L’ancien roi du Cambodge Norodom Sihanouk, qui a marqué l’Histoire de la deuxième partie du XXe siècle, et restait vénéré dans son pays après en avoir maintenu l’unité à travers des décennies de guerre, est mort lundi à Pékin à l’âge de 89 ans.
Tour à tour Premier ministre, chef de l’Etat, monarque dont la vie a épousé tous les drames du pays, le petit homme décrit comme manipulable mais qui aura pourtant prouvé sa remarquable intelligence, est décédé lundi aux alentours de 02H00 du matin (dimanche 18H00 GMT) dans un hôpital de la capitale chinoise.
« Il est mort d’une crise cardiaque », a précisé à l’AFP le collaborateur personnel de Sihanouk, le prince Sisowath Thomico. « Il a été emmené à l’hôpital et est mort peu après », a-t-il ajouté. « C’est douloureux, je suis rempli de chagrin ».
Son fils, le roi Norodom Sihamoni, et le Premier ministre Hun Sen ont quitté Phnom Penh en début de journée. Les deux hommes se sont étreints sur le tarmac de l’aéroport en versant quelques larmes, avec en arrière-fond des drapeaux du royaume en berne.
La dépouille du Roi-Père sera rapatriée mercredi, avant une période de deuil officiel jusqu’au 23 octobre puis trois mois au cours desquels elle sera exposée aux Cambodgiens.
Dans la soirée, environ 200 personnes s’étaient rassemblées devant le palais pour écouter des nones en robe blanche prier pour l’âme du défunt.
Sihanouk vivait le plus clair de son temps à Pékin depuis quelques années, pour y suivre des traitements médicaux contre le cancer, le diabète et l’hypertension.
Celui dont le règne a été l’un des plus longs d’Asie avait abdiqué en octobre 2004 en faveur de Sihamoni. « Le roi Sihanouk n’appartenait pas à sa famille, il appartenait au peuple cambodgien et à l’Histoire », a ajouté le prince.
Pékin a déploré la perte d’un « grand ami » pendant que plusieurs autres nations asiatiques exprimaient leurs condoléances.
Le monarque a traversé le siècle, de la colonie française jusqu’au retour de la paix au Cambodge en 1998, en passant par des décennies de guerre civile et le régime des Khmers rouges (1975-1979), responsables de la mort de près de deux millions de personnes et avec lesquels il avait fait alliance.
Six fois marié – sa dernière épouse, Monique Izzi, est un ancien mannequin d’origine italienne et cambodgienne -, l’héritier des bâtisseurs d’Angkor a eu quatorze enfants, dont cinq tués sous le régime des Khmers rouges de Pol Pot.
Ces dernières années, il utilisait son site internet pour s’exprimer sur sa santé et sur les affaires politiques. En octobre 2009, il avait estimé avoir déjà vécu trop longtemps, évoquant sa longévité comme « un poids insupportable ».
Deux ans plus tard, à l’occasion d’une cérémonie marquant le 20e anniversaire de son retour d’exil, il avait promis à la foule de ne plus partir. Mais en janvier 2012, il quittait à nouveau Phnom Penh pour la Chine pour un énième bilan de santé.

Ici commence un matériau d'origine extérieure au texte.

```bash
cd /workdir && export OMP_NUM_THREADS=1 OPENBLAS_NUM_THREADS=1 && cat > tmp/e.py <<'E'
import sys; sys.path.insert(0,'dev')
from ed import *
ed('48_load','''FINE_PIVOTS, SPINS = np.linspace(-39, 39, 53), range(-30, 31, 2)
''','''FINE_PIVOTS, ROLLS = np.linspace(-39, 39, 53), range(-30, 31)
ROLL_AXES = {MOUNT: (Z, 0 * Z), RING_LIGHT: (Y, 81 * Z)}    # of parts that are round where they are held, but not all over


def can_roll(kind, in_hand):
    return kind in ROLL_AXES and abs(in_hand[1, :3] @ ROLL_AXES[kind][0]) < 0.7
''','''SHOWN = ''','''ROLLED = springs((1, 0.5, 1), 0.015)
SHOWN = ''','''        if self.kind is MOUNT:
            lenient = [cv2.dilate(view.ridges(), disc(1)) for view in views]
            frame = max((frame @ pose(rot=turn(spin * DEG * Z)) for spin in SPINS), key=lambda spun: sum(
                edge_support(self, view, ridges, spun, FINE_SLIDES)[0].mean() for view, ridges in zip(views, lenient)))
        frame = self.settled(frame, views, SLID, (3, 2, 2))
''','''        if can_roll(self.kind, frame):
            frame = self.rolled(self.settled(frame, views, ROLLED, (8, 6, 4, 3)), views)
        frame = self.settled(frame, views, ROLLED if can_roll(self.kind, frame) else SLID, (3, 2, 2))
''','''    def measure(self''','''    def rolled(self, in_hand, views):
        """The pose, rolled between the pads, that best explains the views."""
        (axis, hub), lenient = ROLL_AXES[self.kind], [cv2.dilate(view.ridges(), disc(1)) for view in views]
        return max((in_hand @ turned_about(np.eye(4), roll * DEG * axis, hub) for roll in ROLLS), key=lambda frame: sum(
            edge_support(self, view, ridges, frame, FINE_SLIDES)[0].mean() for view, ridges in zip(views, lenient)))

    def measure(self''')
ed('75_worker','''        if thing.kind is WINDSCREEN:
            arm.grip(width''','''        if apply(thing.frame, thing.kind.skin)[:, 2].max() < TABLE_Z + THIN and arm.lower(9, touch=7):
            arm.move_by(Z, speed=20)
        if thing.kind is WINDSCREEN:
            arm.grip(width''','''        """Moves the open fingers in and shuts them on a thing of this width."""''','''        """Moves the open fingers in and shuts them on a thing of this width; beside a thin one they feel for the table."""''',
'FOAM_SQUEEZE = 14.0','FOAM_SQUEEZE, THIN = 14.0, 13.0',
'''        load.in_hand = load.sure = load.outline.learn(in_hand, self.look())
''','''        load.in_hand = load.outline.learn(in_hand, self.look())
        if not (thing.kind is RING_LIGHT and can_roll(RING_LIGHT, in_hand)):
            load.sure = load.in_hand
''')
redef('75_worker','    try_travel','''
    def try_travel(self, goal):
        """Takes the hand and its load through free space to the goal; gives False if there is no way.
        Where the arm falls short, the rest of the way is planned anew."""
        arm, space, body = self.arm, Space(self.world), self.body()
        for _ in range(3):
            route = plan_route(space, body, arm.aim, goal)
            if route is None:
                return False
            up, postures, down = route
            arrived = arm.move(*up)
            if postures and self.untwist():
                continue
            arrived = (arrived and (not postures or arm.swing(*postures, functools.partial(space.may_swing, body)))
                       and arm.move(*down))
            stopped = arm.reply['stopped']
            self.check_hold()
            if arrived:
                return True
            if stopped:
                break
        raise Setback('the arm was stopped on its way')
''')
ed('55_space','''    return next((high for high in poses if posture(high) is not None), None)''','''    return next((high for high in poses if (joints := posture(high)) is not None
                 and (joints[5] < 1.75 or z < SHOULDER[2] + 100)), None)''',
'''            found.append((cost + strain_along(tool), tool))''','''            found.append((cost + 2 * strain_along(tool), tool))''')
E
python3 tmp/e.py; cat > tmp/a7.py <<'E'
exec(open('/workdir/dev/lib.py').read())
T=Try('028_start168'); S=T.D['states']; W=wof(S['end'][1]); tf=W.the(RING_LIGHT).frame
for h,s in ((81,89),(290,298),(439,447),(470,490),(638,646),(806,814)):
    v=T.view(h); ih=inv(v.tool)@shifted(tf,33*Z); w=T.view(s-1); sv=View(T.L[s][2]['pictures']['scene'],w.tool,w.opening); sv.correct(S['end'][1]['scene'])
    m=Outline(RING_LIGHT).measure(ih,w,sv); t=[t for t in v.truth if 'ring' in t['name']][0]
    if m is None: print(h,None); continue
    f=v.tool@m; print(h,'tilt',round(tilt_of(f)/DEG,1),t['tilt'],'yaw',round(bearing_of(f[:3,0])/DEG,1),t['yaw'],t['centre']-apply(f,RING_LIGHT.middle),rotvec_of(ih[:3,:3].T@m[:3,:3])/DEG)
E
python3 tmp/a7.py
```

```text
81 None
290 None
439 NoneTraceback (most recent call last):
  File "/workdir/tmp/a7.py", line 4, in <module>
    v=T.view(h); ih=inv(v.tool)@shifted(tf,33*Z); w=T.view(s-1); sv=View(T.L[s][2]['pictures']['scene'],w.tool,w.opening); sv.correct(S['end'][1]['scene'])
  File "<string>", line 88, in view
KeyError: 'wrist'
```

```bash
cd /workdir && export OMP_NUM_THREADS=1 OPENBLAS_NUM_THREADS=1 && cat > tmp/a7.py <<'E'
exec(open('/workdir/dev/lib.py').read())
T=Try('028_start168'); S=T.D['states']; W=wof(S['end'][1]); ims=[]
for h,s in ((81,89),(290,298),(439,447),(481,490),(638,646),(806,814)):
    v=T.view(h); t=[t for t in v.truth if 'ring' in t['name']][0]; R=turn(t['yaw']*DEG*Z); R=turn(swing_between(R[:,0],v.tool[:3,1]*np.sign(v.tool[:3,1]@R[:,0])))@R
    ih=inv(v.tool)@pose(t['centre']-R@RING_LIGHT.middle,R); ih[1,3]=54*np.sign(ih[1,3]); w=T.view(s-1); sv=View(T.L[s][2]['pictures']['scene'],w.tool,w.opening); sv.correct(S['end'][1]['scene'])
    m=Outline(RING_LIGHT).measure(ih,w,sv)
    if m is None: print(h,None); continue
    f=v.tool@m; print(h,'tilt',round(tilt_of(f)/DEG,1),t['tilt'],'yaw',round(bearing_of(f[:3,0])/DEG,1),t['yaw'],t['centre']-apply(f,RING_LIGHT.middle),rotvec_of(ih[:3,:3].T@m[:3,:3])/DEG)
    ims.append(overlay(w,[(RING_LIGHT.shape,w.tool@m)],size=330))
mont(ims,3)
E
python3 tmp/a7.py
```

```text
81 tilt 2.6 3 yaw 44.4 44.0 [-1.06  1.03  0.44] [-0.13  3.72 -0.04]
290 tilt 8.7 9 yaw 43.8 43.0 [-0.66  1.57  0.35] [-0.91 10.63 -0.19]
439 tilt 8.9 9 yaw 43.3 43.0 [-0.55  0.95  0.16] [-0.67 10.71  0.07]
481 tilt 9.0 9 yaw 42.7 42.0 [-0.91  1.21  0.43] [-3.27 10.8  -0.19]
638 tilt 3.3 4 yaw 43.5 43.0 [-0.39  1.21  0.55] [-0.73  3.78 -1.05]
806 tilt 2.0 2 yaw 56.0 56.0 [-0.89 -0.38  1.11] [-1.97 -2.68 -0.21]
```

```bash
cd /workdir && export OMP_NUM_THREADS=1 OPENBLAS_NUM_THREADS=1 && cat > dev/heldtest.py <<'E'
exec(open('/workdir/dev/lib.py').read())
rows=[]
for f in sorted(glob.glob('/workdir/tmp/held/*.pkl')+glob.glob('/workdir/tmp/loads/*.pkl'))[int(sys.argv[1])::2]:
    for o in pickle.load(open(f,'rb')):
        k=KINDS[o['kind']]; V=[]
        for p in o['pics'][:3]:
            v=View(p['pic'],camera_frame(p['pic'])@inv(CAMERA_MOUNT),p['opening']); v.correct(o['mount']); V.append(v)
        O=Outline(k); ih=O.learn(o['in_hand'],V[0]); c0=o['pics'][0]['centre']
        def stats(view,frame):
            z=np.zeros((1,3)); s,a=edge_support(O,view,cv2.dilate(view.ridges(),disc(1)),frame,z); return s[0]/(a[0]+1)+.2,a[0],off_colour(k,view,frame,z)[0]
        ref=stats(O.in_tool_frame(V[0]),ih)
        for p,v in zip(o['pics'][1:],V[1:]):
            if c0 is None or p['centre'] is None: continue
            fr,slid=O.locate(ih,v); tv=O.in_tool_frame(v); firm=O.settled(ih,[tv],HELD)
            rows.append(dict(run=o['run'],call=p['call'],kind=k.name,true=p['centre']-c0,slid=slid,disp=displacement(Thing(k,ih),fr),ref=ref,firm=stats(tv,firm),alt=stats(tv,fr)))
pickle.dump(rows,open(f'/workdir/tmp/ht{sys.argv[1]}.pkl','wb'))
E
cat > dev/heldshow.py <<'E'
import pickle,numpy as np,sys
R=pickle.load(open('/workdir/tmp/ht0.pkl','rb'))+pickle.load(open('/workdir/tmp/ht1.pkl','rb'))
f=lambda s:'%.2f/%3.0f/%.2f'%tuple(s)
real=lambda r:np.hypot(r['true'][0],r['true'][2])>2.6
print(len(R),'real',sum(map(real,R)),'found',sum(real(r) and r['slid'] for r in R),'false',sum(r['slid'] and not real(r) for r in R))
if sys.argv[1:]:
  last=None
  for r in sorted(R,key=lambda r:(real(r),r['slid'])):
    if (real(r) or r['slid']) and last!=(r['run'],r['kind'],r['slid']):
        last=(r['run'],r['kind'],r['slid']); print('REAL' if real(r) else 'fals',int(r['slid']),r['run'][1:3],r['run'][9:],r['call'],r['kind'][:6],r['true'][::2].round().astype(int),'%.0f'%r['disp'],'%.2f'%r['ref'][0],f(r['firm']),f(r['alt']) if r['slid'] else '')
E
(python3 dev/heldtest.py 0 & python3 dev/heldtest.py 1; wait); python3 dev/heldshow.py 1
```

Il avait récemment indiqué vouloir être incinéré et avoir ses cendres conservées dans une urne au palais royal de Phnom Penh. Hasard de l’Histoire, son décès est survenu au dernier jour des festivités annuelles de Pchum Ben au cours desquelles les Cambodgiens honorent les ancêtres.
« J’ai appris de la vieille génération qu’il avait fait de son mieux pour aider le peuple cambodgien », a expliqué à l’AFP Sochakrya Theng, dans une pagode avec sa tante et sa grand-mère. « Je dirai une prière pour lui ».
Le Cambodge est un pays très jeune et « le nombre de gens qui ont effectivement vécu alors que Sihanouk était au pouvoir est très, très faible », a relevé Milton O
sborne, historien australien.
En dépit d’un parcours plus que tumultueux, Sihanouk devrait être « considéré officiellement comme ayant été un grand dirigeant », a-t-il ajouté, pronostiquant que « les moments les plus difficiles de son bilan », notamment lorsqu’il faisait taire ses adversaires par l’intermédiaire de sa police secrète, seraient laissés sous silence.
Les télévisions diffusaient en boucle lundi des images d’archives du père de l’indépendance, tandis que des photos fleurissaient sur Facebook.
Le Cambodge ne devrait connaître aucune instabilité. La monarchie, sans grande influence, n’est pas contestée et le pays est tenu par Hun Sen, au pouvoir depuis 1985 et accusé par ses détracteurs d’avoir complètement muselé l’opposition.